J’ai emprunté Brothers: A Tale of Two Sons (Starbreeze Studios, 2013) sur PS4 à la bibliothèque municipale tout récemment pour l’essayer un peu. Sachant que le jeu ne durait que trois ou quatre heures, et en m’y plaisant dès le début, j’ai décidé de le terminer. Petit divulgâcheur à prévoir.
Autant j’ai apprécié mon expérience, interactive comme visuelle, autant je trouve problématique la représentation des femmes dans le jeu. Leur représentation fait à mon sens écho à la représentation des femmes dans StarCraft: les femmes sont soit « anges », soit « démons ».
Le jeu raconte l’histoire de deux frères qui ont perdu leur mère et qui pourraient être sur le point de perdre leur père, gravement malade. Ils pourraient sauver leur père en allant chercher une substance magique très loin; le jeu raconte donc les péripéties qui mènent jusqu’à cette substance. Les deux frères sont contrôlés par un même joueur; le joystick droit de la manette fait contrôler un des deux frères alors que le joystick gauche, l’autre. Plusieurs puzzles impliquent de contrôler habilement les deux à travers ces contrôles particuliers et une relation de symbiose et de coopération entre les deux se crée par ces contrôles spécifiques.
C’est un texte de Sandra Gilbert et Susan Gubar que j’ai découvert dans un cours de littérature comparé qui expliquait que les auteurs masculins ont créé des images de la féminité sur une opposition entre l’ange et le monstre, où ce qui est féminin est toujours perçu comme un peu magique, un peu hors de la vie quotidienne, d’un côté comme de l’autre. Elles expliquent que les écrivaines « must examine, assimilate, and transcend the extreme images of “angel” and “monster” which male authors have generated for her » (2000, p. 17).

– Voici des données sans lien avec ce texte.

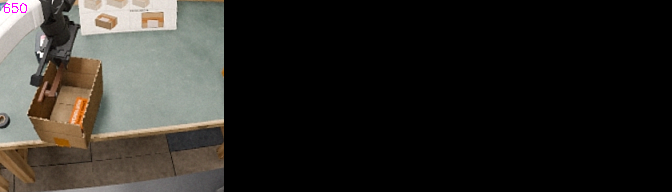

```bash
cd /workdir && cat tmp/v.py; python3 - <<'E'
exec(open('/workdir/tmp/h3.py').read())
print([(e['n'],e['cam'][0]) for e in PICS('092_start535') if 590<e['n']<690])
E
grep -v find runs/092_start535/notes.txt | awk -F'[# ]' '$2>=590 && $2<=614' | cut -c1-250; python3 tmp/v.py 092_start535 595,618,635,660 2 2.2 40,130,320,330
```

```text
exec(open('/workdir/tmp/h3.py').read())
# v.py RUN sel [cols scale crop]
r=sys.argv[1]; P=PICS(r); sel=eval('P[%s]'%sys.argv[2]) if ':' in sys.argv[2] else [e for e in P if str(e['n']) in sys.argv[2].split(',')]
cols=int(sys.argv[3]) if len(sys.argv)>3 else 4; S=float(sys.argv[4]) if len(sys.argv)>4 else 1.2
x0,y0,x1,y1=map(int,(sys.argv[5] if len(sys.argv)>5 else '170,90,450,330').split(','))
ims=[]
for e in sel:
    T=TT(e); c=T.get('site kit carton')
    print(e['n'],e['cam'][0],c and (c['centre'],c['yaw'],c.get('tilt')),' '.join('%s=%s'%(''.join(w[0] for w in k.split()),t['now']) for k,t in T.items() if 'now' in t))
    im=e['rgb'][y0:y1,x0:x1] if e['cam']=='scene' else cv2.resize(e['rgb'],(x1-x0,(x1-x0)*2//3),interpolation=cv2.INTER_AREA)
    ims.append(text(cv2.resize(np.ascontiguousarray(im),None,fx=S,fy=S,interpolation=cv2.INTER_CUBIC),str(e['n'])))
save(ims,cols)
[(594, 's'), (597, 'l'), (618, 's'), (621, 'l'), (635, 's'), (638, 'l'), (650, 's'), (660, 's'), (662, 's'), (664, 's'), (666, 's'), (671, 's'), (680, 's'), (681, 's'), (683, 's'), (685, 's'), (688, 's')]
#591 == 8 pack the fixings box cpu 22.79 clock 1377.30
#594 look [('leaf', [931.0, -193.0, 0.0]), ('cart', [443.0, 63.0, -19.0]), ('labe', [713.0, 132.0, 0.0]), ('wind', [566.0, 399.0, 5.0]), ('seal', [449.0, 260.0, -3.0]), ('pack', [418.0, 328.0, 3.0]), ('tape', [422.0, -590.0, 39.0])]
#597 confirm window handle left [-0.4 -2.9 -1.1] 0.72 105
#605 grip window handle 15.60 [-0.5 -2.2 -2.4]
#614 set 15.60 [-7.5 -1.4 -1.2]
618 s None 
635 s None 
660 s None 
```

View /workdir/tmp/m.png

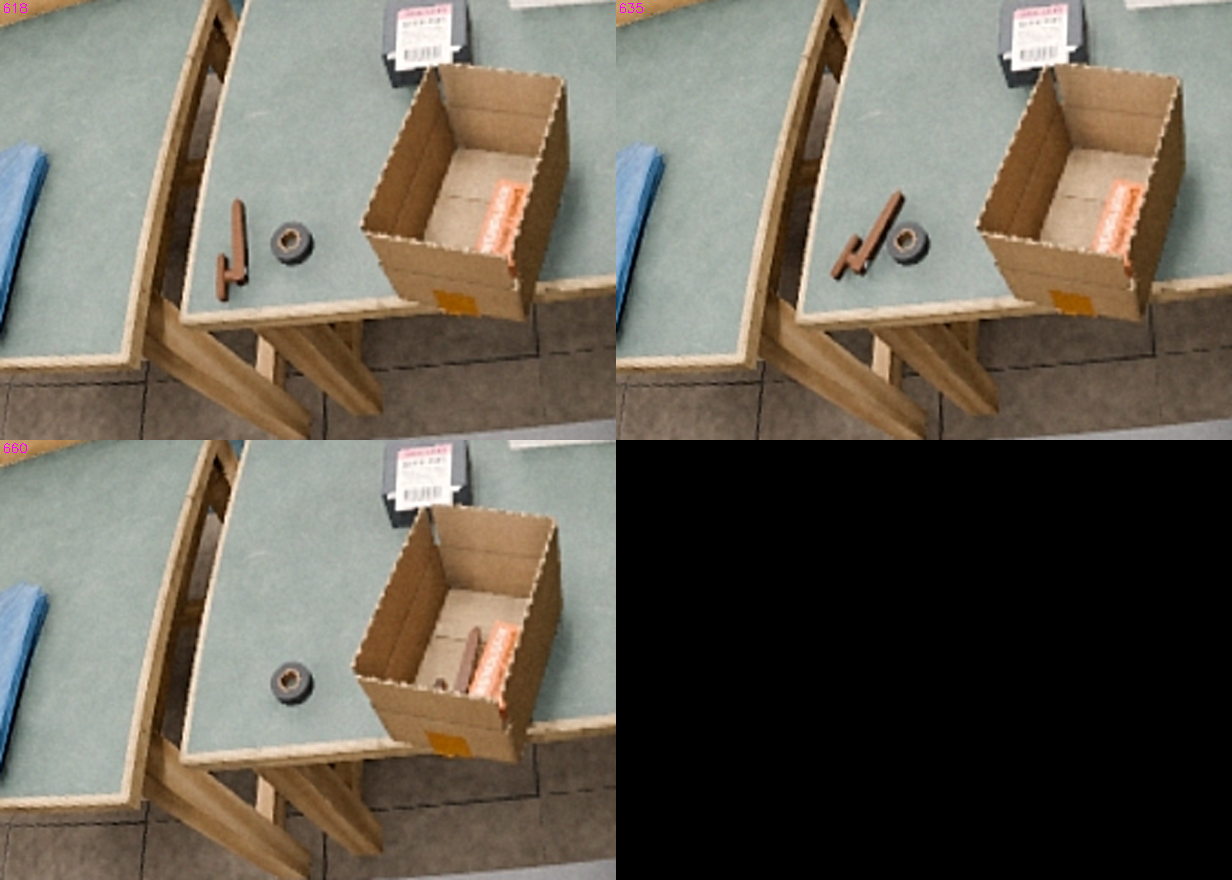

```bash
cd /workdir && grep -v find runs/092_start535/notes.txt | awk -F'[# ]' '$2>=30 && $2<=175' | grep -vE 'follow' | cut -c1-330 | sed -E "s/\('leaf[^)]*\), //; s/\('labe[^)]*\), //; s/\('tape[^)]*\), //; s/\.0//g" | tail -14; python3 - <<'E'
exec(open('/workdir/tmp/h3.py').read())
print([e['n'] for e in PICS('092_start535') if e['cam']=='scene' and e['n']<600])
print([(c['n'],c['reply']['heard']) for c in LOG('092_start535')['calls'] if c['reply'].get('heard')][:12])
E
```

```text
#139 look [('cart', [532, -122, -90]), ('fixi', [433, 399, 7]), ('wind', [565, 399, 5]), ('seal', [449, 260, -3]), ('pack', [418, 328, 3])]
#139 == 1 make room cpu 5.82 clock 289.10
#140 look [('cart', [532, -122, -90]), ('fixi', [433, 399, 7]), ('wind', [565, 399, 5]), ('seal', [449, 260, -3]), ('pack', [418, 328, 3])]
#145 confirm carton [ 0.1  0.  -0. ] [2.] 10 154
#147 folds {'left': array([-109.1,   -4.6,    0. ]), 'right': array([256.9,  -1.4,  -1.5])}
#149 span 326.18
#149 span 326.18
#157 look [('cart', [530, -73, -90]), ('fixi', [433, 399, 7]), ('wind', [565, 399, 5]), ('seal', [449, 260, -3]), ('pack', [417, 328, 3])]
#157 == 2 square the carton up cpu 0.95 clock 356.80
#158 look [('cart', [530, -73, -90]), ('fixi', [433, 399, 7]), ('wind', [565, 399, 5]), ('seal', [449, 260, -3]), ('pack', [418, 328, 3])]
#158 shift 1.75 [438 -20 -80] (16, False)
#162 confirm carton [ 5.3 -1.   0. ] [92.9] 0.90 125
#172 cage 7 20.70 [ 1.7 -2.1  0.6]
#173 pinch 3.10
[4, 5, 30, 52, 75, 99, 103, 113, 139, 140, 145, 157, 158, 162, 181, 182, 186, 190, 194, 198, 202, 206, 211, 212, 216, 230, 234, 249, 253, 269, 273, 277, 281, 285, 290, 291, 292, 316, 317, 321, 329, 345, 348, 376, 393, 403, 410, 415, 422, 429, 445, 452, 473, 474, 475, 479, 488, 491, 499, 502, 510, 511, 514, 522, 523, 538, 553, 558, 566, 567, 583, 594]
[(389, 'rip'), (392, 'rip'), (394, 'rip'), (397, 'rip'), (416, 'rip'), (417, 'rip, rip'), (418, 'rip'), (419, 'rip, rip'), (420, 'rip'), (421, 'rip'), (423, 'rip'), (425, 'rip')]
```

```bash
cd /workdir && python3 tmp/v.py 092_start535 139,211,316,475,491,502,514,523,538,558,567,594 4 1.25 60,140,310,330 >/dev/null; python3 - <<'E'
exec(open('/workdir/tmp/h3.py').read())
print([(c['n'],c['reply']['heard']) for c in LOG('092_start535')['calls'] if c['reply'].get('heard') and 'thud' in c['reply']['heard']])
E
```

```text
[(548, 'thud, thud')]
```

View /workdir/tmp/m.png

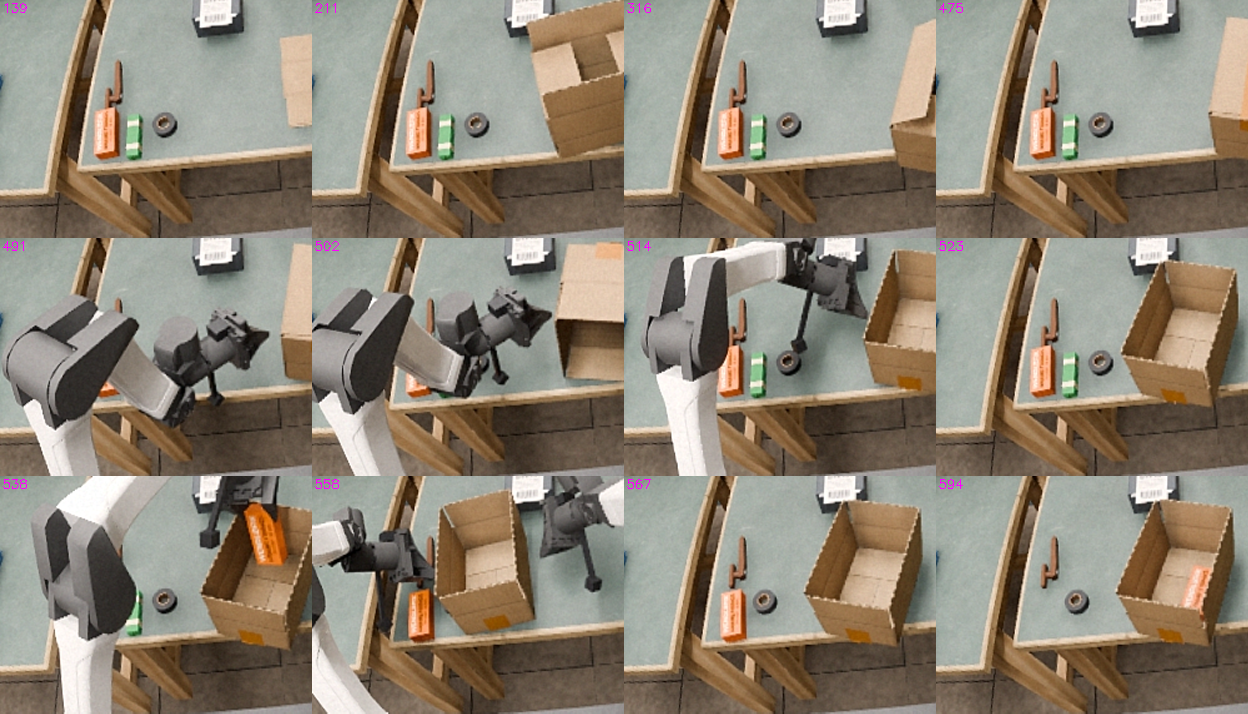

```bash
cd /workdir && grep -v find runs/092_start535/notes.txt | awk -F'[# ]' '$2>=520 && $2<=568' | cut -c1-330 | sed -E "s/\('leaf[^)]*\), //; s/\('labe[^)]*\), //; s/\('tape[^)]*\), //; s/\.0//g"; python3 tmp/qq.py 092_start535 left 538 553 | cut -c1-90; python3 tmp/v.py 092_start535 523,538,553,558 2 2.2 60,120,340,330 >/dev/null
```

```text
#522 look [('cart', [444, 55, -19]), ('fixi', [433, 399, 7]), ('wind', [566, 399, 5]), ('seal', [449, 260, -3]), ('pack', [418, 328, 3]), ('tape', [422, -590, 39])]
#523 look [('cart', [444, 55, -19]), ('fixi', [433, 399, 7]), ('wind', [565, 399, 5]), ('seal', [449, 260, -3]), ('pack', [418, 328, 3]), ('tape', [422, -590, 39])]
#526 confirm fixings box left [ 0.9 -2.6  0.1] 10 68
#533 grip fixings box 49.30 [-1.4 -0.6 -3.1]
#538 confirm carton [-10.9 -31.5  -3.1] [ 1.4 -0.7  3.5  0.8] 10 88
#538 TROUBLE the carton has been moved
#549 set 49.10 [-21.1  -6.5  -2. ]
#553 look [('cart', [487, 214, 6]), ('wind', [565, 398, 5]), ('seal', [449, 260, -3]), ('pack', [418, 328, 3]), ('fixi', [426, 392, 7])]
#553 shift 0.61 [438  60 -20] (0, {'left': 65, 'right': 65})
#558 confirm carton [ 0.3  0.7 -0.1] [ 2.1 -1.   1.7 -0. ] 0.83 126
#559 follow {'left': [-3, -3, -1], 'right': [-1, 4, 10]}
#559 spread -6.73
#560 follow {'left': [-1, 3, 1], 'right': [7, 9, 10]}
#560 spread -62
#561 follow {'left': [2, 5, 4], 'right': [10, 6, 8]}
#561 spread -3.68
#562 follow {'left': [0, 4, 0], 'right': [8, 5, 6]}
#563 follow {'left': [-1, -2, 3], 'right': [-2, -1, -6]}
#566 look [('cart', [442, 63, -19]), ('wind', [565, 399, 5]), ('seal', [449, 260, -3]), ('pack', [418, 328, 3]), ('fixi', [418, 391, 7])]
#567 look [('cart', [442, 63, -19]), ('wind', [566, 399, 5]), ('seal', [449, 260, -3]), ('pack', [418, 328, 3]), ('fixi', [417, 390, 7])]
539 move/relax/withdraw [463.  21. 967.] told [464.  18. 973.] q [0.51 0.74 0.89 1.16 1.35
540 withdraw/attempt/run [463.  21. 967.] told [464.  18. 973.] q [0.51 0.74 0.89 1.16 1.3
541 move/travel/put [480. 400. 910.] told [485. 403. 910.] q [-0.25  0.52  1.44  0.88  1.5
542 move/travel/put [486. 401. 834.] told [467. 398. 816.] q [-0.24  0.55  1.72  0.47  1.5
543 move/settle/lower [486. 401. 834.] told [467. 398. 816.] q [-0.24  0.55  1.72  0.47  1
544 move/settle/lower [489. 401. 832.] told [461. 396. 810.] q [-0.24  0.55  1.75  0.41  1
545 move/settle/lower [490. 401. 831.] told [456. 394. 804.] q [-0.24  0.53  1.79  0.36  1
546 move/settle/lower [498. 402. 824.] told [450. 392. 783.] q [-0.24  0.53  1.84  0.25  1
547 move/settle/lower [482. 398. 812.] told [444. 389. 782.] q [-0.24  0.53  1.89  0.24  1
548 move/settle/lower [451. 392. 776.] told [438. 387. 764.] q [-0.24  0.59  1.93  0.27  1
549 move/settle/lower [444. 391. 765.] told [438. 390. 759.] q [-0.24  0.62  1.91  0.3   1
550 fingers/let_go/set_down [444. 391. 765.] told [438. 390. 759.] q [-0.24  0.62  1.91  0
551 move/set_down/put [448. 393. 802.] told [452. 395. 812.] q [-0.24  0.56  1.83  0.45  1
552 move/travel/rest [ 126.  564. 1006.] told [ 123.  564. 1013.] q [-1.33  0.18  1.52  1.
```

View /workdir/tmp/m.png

Sans compter les figurants, il y a trois personnages féminins dans Brothers. Il y a la mère, décédée avant le début de la partie et qui fait son apparition une fois de temps en temps. Il y a la géante ou ogresse, qui est enfermée et qu’on libère de sa cage; on se rend compte au final que le géant qui nous aidait le faisait pour qu’on l’aide à libérer sa compagne. Elle reprend le cliché de la demoiselle en détresse. Enfin, il y a la femme qui s’éprend du grand frère: elle l’entraîne dans une caverne et se révélera être un monstre araignée.
Les femmes n’ont jamais les rôles actifs; elles restent cantonnés à des rôles passifs où leur « pureté » les confine: « the “ideal of contemplative purity” is always feminine while “the ideal of significant action is masculine” » (Gilbert et Gubar 2000, p. 12). Même l’araignée est associée traditionnellement à la mère, des œuvres comme Maman (1999) de Louise Bourgeois ayant repris cette association.
On s’entend, je ne dis pas que le jeu est sexiste en soi (comme StarCraft ou n’importe quel autre jeu vidéo axé sur un univers masculin). C’est plutôt qu’il commence à être temps que les clichés sur la féminité soient évacués et j’aurais aimé qu’un jeu original sur la forme et la jouabilité puisse l’être aussi en allant au-delà des stéréotypes.
Références
Gilbert, Sandra, et Susan Gubar. 2000. « The Queen’s Looking Glass: Female Creativity, Male Images of Women, and the Metaphor of Literary Paternity ». Dans The Madwoman in the Attic, The Woman Writer and the Nineteenth-Century Literary Imagination, 3‑44. New Haven (Connecticut, É.-U.); London: Yale Nota Bene.